21. This being the case, we have to decide on the plain meaning' of the words, apart from authority, as to whether in the present ease there has been an appeal which will enlarge the period of limitation. Certainly, it cannot be denied that there has been an appeal, and the argument that an appeal to come within the meaning of the Article must be an appeal from an original decree cannot be accepted in view of their Lordships' dictum that nothing must be added to the words of the Article. But there remains the question, what is the meaning of the term 'final decree,' and on this point we have heard an interesting argument. Mr. Rao contends that in this case there was no decree which can be called final. His view is that to be final a decree must be one which finally determines the rights of the parties to a suit, that is, it must be an appeal which confirms or varies an original decree of a lower Court. This view the learned advocate has supported by reference to two decisions of the Privy Council in Abdul Majid v. Jawahir Lal I.L.R. (1914) All. 350 16 Bom. L.R. 395 and Batuk Nath v. Munni Dei I.L.R. (1914) All. 284 16 Bom. L.R. 360 and one decision of the Privy Council which is in Sachindra Nath Roy v. Maharaj Bahadur Singh I.L.R. (1921) Cal. 203 21 Bom. L.R. 659 But in none of these cases did the same question arise as we have to answer here. In each the order relied on as a final decree was merely one which dismissed an appeal for want of prosecution. We have to interpret the Article, by giving the words their natural and ordinary meaning, and I am of opinion, therefore, that the words' final decree' merely indicate the final order by which an appellate Court decides an appeal and that we cannot interpret the Article to mean that the decree must be one which finally disposes of the suit and merges in itself the decretal order of the original Court. Final appears to be used in contradistinction with interlocutory.
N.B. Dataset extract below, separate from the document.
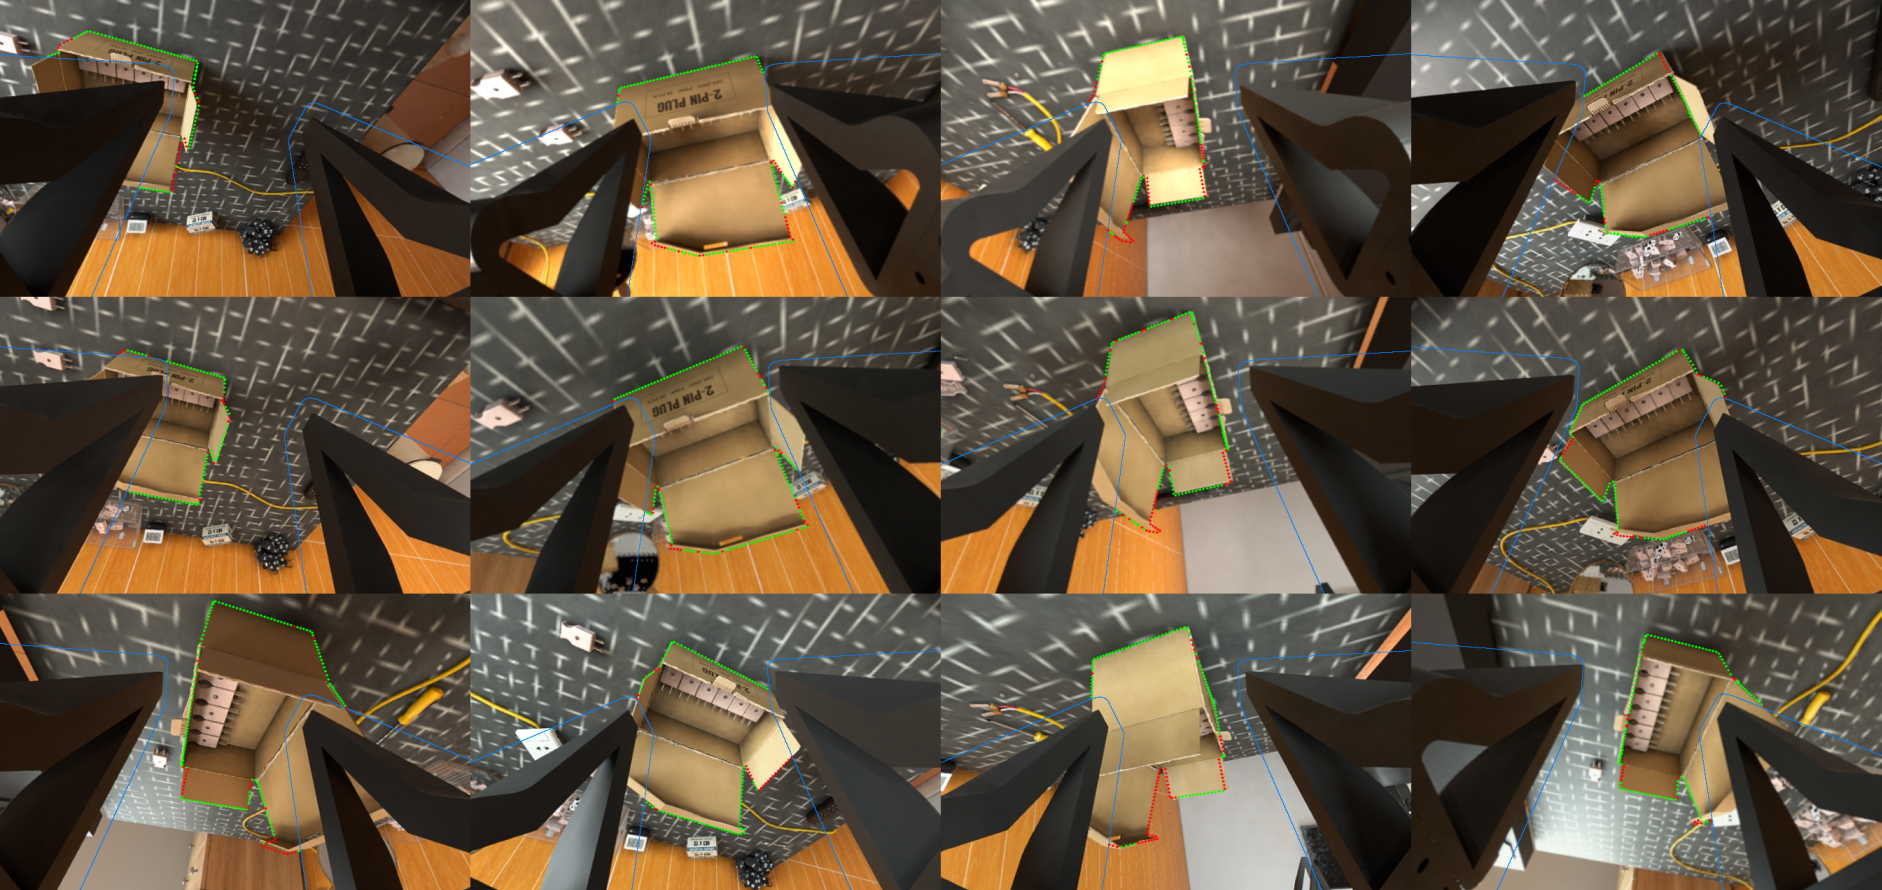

If we were to hold that a decree cannot be final unless it merges in itself the decree of the first Court, we must confine this Article to appeals from decrees, and there at once we are met with the difficulty that their Lordships of the Privy Council in Nagendra Nath Dey's case have decided that there is no justification for confining the word 'appeal' to appeals from decrees. In my opinion, then, the recent decision in that case has made it necessary for us to reverse the decision of the lower Court and allow the appeal.